Multiple Pairwise Analysis of Non-homologous Centromere Coupling Reveals Preferential Chromosome Size-Dependent Interactions and a Role for Bouquet Formation in Establishing the Interaction Pattern

During meiosis, chromosomes undergo a homology search in order to locate their homolog to form stable pairs and exchange genetic material. Early in prophase, chromosomes associate in mostly non-homologous pairs, tethered only at their centromeres. This phenomenon, conserved through higher eukaryotes, is termed centromere coupling in budding yeast.
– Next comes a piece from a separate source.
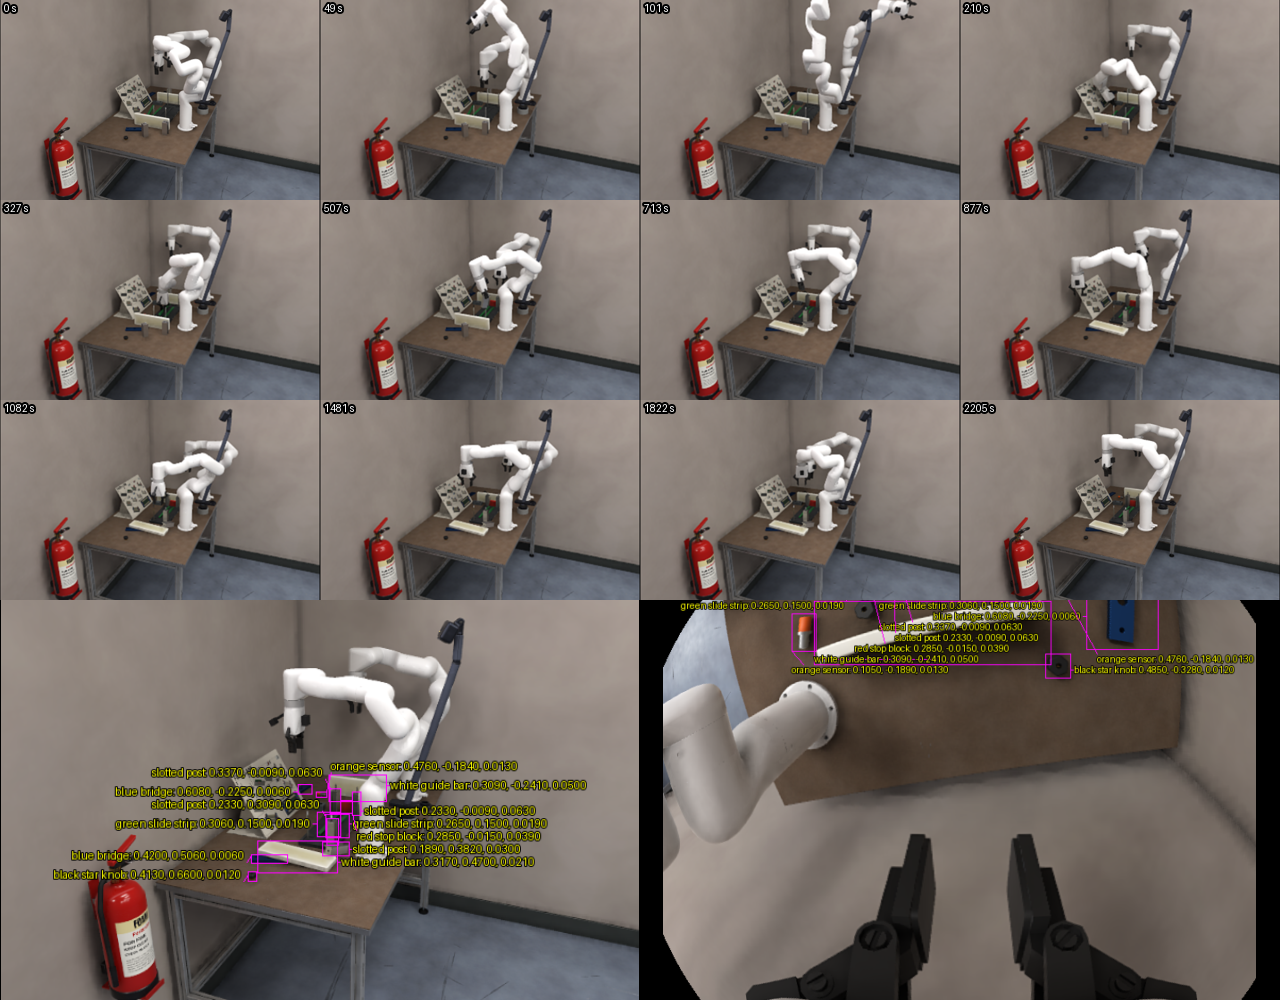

Both initiation of recombination and the presence of homologs are dispensable for centromere coupling (occurring in spo11 mutants and haploids induced to undergo meiosis) but the presence of the synaptonemal complex (SC) protein Zip1 is required. The nature and mechanism of coupling have yet to be elucidated. Here we present the first pairwise analysis of centromere coupling in an effort to uncover underlying rules that may exist within these non-homologous interactions. We designed a novel chromosome conformation capture (3C)-based assay to detect all possible interactions between non-homologous yeast centromeres during early meiosis. Using this variant of 3C-qPCR, we found a size-dependent interaction pattern, in which chromosomes assort preferentially with chromosomes of similar sizes, in haploid and diploid spo11 cells, but not in a coupling-defective mutant (spo11 zip1 haploid and diploid yeast). This pattern is also observed in wild-type diploids early in meiosis but disappears as meiosis progresses and homologous chromosomes pair. We found no evidence to support the notion that ancestral centromere homology plays a role in pattern establishment in S. cerevisiae post-genome duplication. Moreover, we found a role for the meiotic bouquet in establishing the size dependence of centromere coupling, as abolishing bouquet (using the bouquet-defective spo11 ndj1 mutant) reduces it. Coupling in spo11 ndj1 rather follows telomere clustering preferences. We propose that a chromosome size preference for centromere coupling helps establish efficient homolog recognition.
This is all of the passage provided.